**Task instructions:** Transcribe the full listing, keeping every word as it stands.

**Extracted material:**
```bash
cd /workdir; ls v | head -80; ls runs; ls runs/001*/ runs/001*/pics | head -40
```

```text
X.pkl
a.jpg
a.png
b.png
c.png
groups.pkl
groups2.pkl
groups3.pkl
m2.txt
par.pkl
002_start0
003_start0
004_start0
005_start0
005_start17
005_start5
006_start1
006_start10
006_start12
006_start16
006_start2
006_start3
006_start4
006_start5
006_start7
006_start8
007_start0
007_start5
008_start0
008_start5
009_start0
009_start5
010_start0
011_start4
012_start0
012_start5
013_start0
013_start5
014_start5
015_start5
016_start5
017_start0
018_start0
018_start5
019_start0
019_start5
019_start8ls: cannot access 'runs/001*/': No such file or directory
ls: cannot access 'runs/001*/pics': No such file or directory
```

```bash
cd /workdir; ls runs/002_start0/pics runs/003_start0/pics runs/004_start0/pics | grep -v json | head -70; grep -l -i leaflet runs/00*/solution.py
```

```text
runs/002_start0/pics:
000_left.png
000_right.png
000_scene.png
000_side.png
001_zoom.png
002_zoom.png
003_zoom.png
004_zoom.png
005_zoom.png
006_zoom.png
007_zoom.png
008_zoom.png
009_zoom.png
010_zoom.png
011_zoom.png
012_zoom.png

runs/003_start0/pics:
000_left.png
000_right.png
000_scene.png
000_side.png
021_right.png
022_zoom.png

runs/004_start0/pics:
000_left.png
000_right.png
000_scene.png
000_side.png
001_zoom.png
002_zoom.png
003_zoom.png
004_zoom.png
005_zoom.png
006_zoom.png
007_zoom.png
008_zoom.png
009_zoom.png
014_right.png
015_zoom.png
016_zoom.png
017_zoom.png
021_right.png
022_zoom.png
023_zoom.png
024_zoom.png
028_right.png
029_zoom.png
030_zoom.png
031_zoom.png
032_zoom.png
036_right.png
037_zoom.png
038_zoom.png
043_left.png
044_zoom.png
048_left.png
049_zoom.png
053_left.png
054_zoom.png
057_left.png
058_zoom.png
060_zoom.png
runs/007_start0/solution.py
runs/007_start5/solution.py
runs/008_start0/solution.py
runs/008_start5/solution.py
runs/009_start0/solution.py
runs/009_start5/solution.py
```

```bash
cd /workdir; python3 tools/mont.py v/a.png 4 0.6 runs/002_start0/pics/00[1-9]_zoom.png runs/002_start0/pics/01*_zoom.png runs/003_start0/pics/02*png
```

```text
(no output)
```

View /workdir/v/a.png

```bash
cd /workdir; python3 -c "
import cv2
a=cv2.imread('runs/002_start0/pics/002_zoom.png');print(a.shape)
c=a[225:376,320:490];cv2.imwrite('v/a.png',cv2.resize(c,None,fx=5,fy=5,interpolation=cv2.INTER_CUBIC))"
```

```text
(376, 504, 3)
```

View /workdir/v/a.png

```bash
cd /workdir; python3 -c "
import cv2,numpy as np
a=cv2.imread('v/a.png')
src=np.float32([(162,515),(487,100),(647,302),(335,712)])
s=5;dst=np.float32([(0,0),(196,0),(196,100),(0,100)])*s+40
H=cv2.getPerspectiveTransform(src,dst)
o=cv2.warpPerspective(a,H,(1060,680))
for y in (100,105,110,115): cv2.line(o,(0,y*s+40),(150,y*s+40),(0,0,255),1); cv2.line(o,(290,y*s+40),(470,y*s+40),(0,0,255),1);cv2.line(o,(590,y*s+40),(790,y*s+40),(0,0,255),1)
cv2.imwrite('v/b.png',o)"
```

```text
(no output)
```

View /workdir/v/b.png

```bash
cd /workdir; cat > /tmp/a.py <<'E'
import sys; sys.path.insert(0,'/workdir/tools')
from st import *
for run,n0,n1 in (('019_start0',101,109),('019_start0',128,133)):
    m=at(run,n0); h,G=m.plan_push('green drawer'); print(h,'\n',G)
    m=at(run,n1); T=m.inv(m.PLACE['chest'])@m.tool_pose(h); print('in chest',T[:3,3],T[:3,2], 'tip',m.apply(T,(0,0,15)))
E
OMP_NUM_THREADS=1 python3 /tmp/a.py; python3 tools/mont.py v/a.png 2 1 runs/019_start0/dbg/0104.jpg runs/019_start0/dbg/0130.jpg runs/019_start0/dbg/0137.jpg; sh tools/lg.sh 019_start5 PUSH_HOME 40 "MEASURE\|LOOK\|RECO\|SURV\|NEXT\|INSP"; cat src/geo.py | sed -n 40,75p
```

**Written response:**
```bash
cd /workdir; ls v | head -80; ls runs; ls runs/001*/ runs/001*/pics | head -40
```

```text
X.pkl
a.jpg
a.png
b.png
c.png
groups.pkl
groups2.pkl
groups3.pkl
m2.txt
par.pkl
002_start0
003_start0
004_start0
005_start0
005_start17
005_start5
006_start1
006_start10
006_start12
006_start16
006_start2
006_start3
006_start4
006_start5
006_start7
006_start8
007_start0
007_start5
008_start0
008_start5
009_start0
009_start5
010_start0
011_start4
012_start0
012_start5
013_start0
013_start5
014_start5
015_start5
016_start5
017_start0
018_start0
018_start5
019_start0
019_start5
019_start8ls: cannot access 'runs/001*/': No such file or directory
ls: cannot access 'runs/001*/pics': No such file or directory
```

```bash
cd /workdir; ls runs/002_start0/pics runs/003_start0/pics runs/004_start0/pics | grep -v json | head -70; grep -l -i leaflet runs/00*/solution.py
```

```text
runs/002_start0/pics:
000_left.png
000_right.png
000_scene.png
000_side.png
001_zoom.png
002_zoom.png
003_zoom.png
004_zoom.png
005_zoom.png
006_zoom.png
007_zoom.png
008_zoom.png
009_zoom.png
010_zoom.png
011_zoom.png
012_zoom.png

runs/003_start0/pics:
000_left.png
000_right.png
000_scene.png
000_side.png
021_right.png
022_zoom.png

runs/004_start0/pics:
000_left.png
000_right.png
000_scene.png
000_side.png
001_zoom.png
002_zoom.png
003_zoom.png
004_zoom.png
005_zoom.png
006_zoom.png
007_zoom.png
008_zoom.png
009_zoom.png
014_right.png
015_zoom.png
016_zoom.png
017_zoom.png
021_right.png
022_zoom.png
023_zoom.png
024_zoom.png
028_right.png
029_zoom.png
030_zoom.png
031_zoom.png
032_zoom.png
036_right.png
037_zoom.png
038_zoom.png
043_left.png
044_zoom.png
048_left.png
049_zoom.png
053_left.png
054_zoom.png
057_left.png
058_zoom.png
060_zoom.png
runs/007_start0/solution.py
runs/007_start5/solution.py
runs/008_start0/solution.py
runs/008_start5/solution.py
runs/009_start0/solution.py
runs/009_start5/solution.py
```

```bash
cd /workdir; python3 tools/mont.py v/a.png 4 0.6 runs/002_start0/pics/00[1-9]_zoom.png runs/002_start0/pics/01*_zoom.png runs/003_start0/pics/02*png
```

```text
(no output)
```

View /workdir/v/a.png

```bash
cd /workdir; python3 -c "
import cv2
a=cv2.imread('runs/002_start0/pics/002_zoom.png');print(a.shape)
c=a[225:376,320:490];cv2.imwrite('v/a.png',cv2.resize(c,None,fx=5,fy=5,interpolation=cv2.INTER_CUBIC))"
```

```text
(376, 504, 3)
```

View /workdir/v/a.png

```bash
cd /workdir; python3 -c "
import cv2,numpy as np
a=cv2.imread('v/a.png')
src=np.float32([(162,515),(487,100),(647,302),(335,712)])
s=5;dst=np.float32([(0,0),(196,0),(196,100),(0,100)])*s+40
H=cv2.getPerspectiveTransform(src,dst)
o=cv2.warpPerspective(a,H,(1060,680))
for y in (100,105,110,115): cv2.line(o,(0,y*s+40),(150,y*s+40),(0,0,255),1); cv2.line(o,(290,y*s+40),(470,y*s+40),(0,0,255),1);cv2.line(o,(590,y*s+40),(790,y*s+40),(0,0,255),1)
cv2.imwrite('v/b.png',o)"
```

```text
(no output)
```

View /workdir/v/b.png

```bash
cd /workdir; cat > /tmp/a.py <<'E'
import sys; sys.path.insert(0,'/workdir/tools')
from st import *
for run,n0,n1 in (('019_start0',101,109),('019_start0',128,133)):
    m=at(run,n0); h,G=m.plan_push('green drawer'); print(h,'\n',G)
    m=at(run,n1); T=m.inv(m.PLACE['chest'])@m.tool_pose(h); print('in chest',T[:3,3],T[:3,2], 'tip',m.apply(T,(0,0,15)))
E
OMP_NUM_THREADS=1 python3 /tmp/a.py; python3 tools/mont.py v/a.png 2 1 runs/019_start0/dbg/0104.jpg runs/019_start0/dbg/0130.jpg runs/019_start0/dbg/0137.jpg; sh tools/lg.sh 019_start5 PUSH_HOME 40 "MEASURE\|LOOK\|RECO\|SURV\|NEXT\|INSP"; cat src/geo.py | sed -n 40,75p
```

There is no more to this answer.